2011 March 6th.
ICPBS: Stem Cell Treatment
“My real resume was in my cells.” Vincent Freeman in Gattaca
How many times do you hear or read: The future is here? Well, for the first time, I really believe that the future of treating IC/PBS in a completely new and exciting way has arrived and it is both encouraging and inspiring. Once again the introduction to the doctor that I will introduce in this blog entry and his treatments for IC/PBS, was done out of kindness and advocacy for IC patients, and I would like to publicly thank this professional in the world of IC for introducing me to Dr. Elliot Landers.
I had the honor of being introduced to Dr. Elliot Landers-once again through the virtual world-and then via telephone and although our first phone conversation was brief, I felt so very hopeful for the millions of people suffering from IC/PBS. Imagine a treatment for IC/PBS (or other degenerative diseases) that utilizes your body’s own stem cells, conducted in a center specializing in stem cell therapy, completely supported by a team of dedicated doctors that are blazing a trail in this area? After my conversations with Dr. Landers I realized that no longer will one have to imagine this scenario: one can become a part of it! The excitement Dr. Landers has about stem cell therapy and the limitless possibilities for how stem cells can help people suffering from IC/PBS (and other degenerative diseases) is contagious and when he said “I believe stem cells are the wave of the future in medical science” I believed him and realized that the technologies he was speaking about are happening right now. Today.

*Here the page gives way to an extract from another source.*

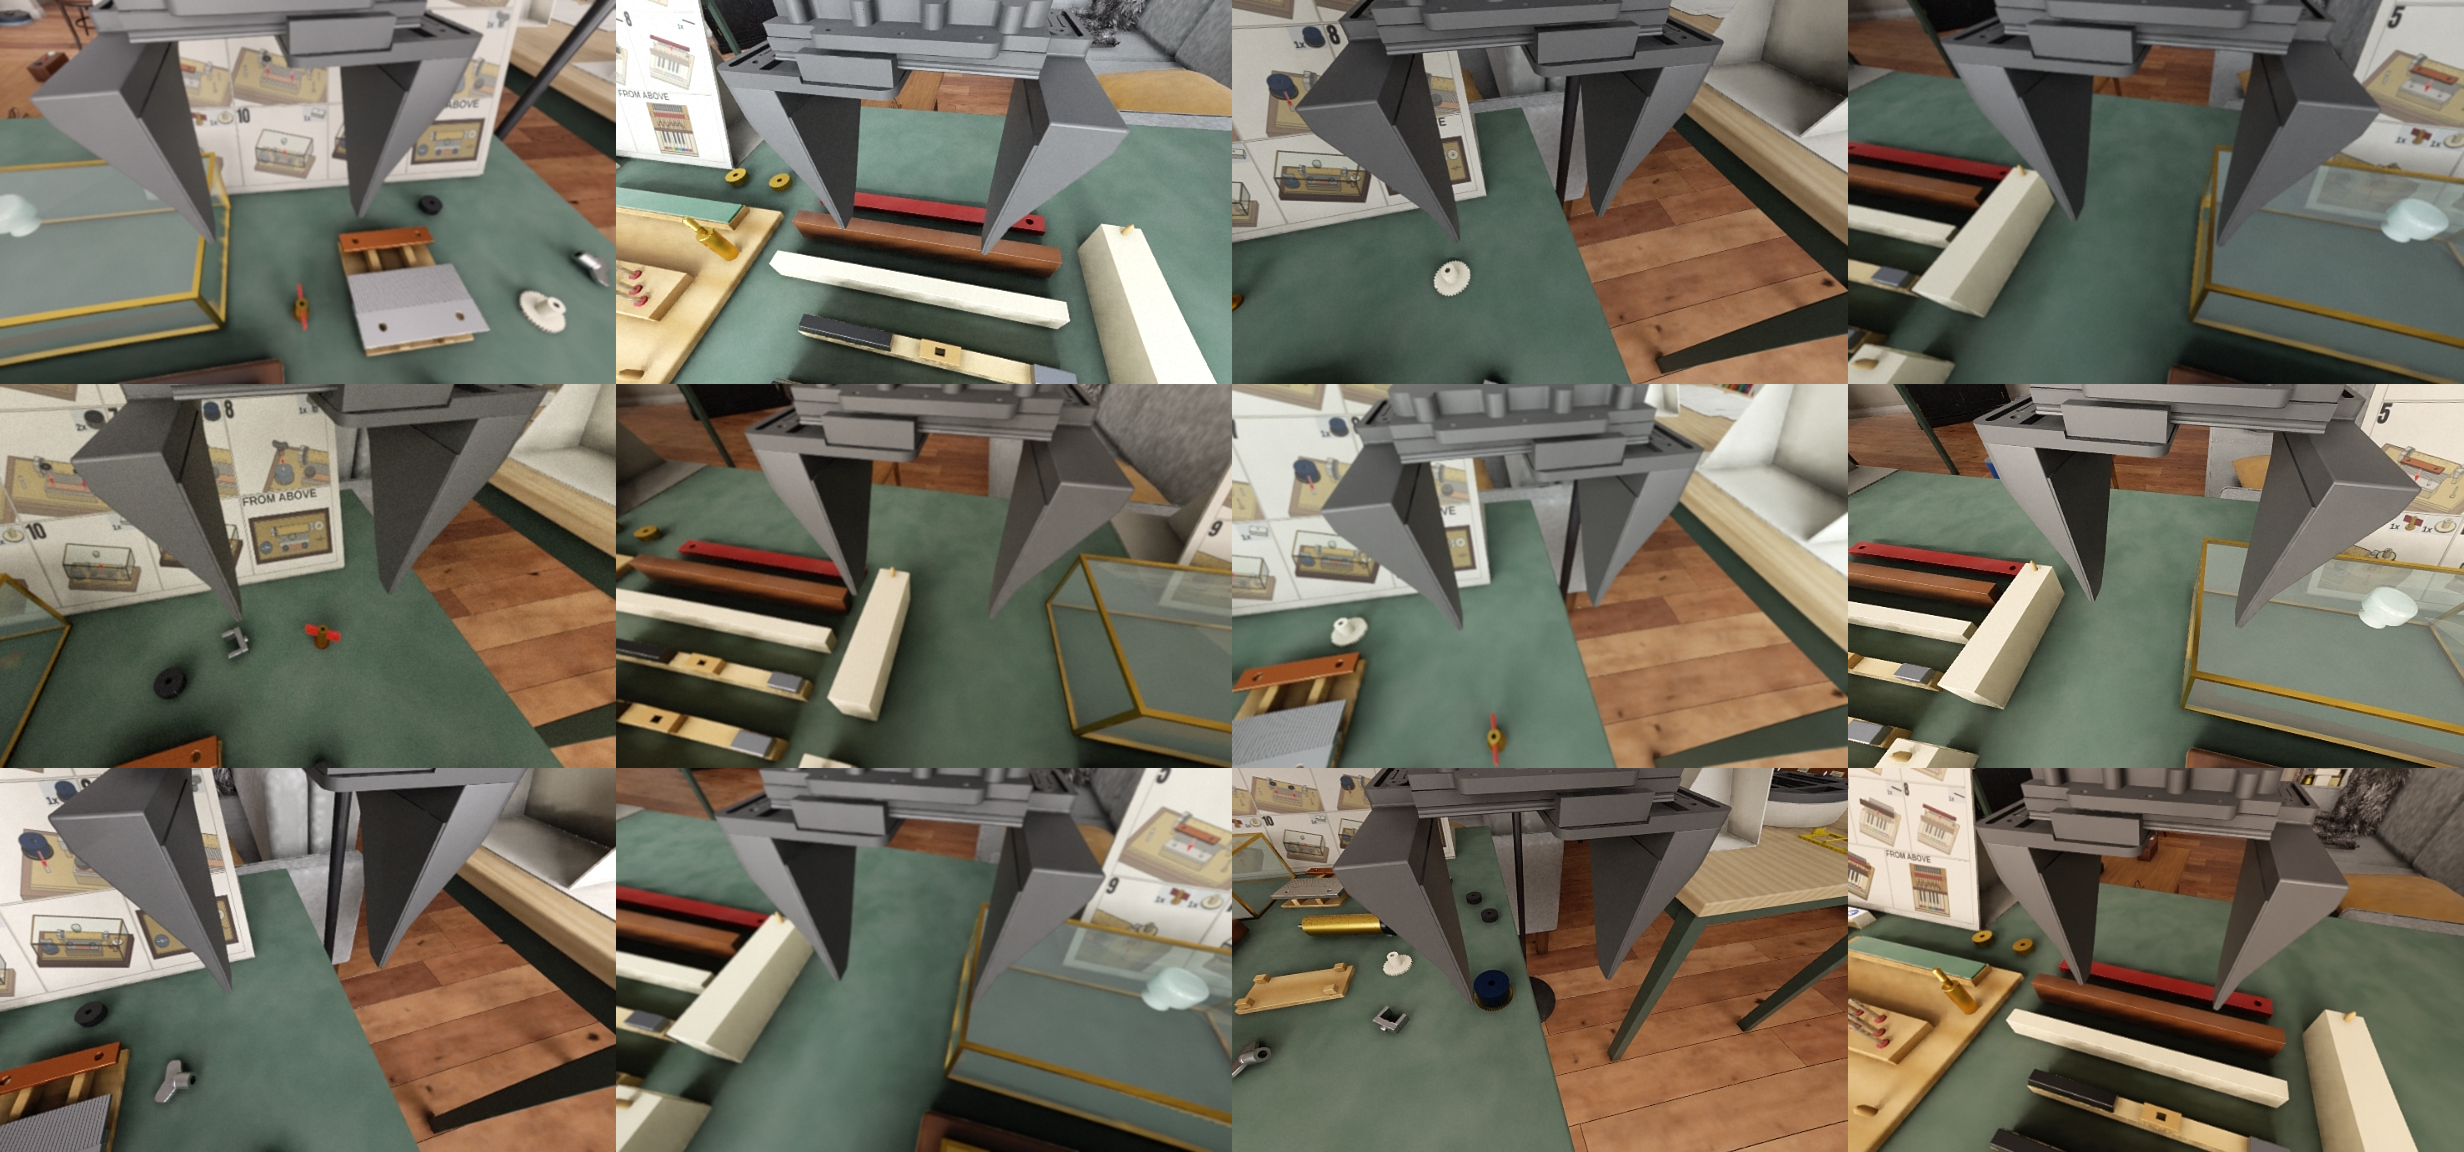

Dr. Landers has an extensive background in biochemistry and has worked in the field of urology and general surgery. Most recently he has worked in the field of Male Hormone Replacement therapy as well as ground-breaking work in urologic stem cell therapy. Dr. Landers, along with Dr. Berman and Dr. Braslow, have been working with adult mesenchymal (non-embryonic) stem cells to study the benefits of: harvesting the patients own adipose (fat)-derived stem cells through out-patient surgery, and then reimplanting the adipose cells back into the patient in order for those cells to seek out and regenerate the cells in parts of the body that have become damaged (like the bladder in IC/PBS patients). Drs. Landers, Berman and Braslow have recently formed the California Stem Cell Treatment Center out of Rancho Mirage, CA where they will begin to provide stem cell therapy treatments to patients suffering from a multitude of degenerative diseases (including IC/PBS). Here is their website, I would highly encourage setting aside some time to read through this website as it very well put together and has a lot of information about stem cell therapy and includes a hyper-link to a PDF file explaining the potential benefits of stem cell therapies for IC/PBS patients: http://stemcellclinicsofamerica.net/
It is important to point out that stem cell therapy is not FDA approved here in the United States and so the work that is being done at the California Stem Cell Treatment Center is being conducted as patient-funded pilot studies to provide further data points for adipose-derived stem cell research, which began in China. The doctors at the California Stem Cell Treatment Center are initially offering adipose stem cell therapy at half-price in the amount of: $4500.00 U.S. It is this demonstration of generosity and the courage to carve a path in unchartered territory here in the U.S. that the work that Dr. Landers and his colleagues are undergoing brings me great hope for the millions suffering from IC/PBS.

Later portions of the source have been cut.